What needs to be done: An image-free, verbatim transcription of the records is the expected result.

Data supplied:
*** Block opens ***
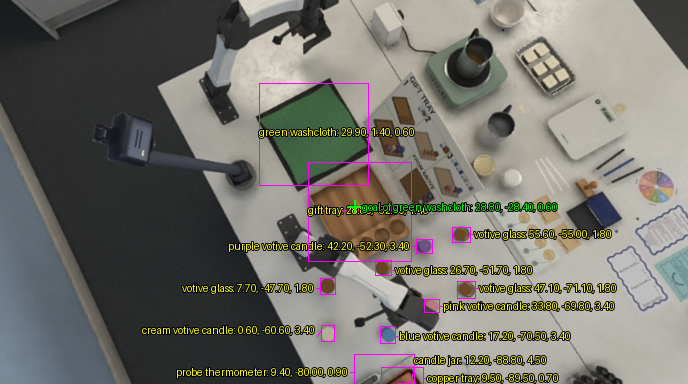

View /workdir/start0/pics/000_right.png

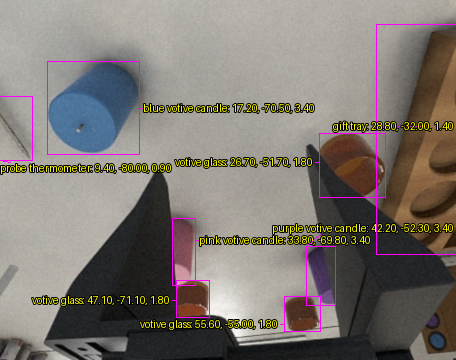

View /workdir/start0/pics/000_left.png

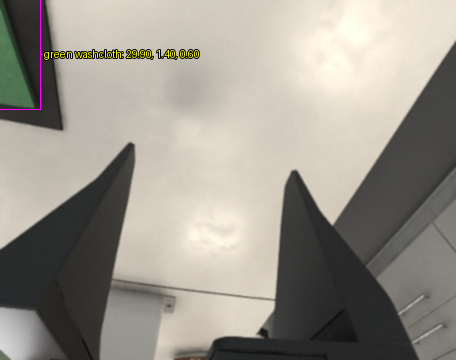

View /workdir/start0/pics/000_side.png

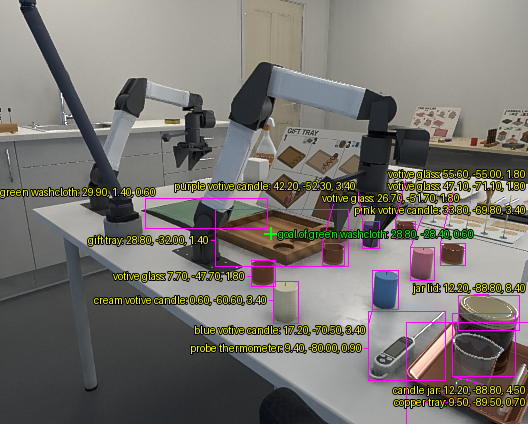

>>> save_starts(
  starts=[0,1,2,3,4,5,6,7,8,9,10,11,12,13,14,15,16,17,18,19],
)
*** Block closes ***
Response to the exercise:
View /workdir/start0/pics/000_right.png


View /workdir/start0/pics/000_left.png


View /workdir/start0/pics/000_side.png


>>> save_starts(
  starts=[0,1,2,3,4,5,6,7,8,9,10,11,12,13,14,15,16,17,18,19],
)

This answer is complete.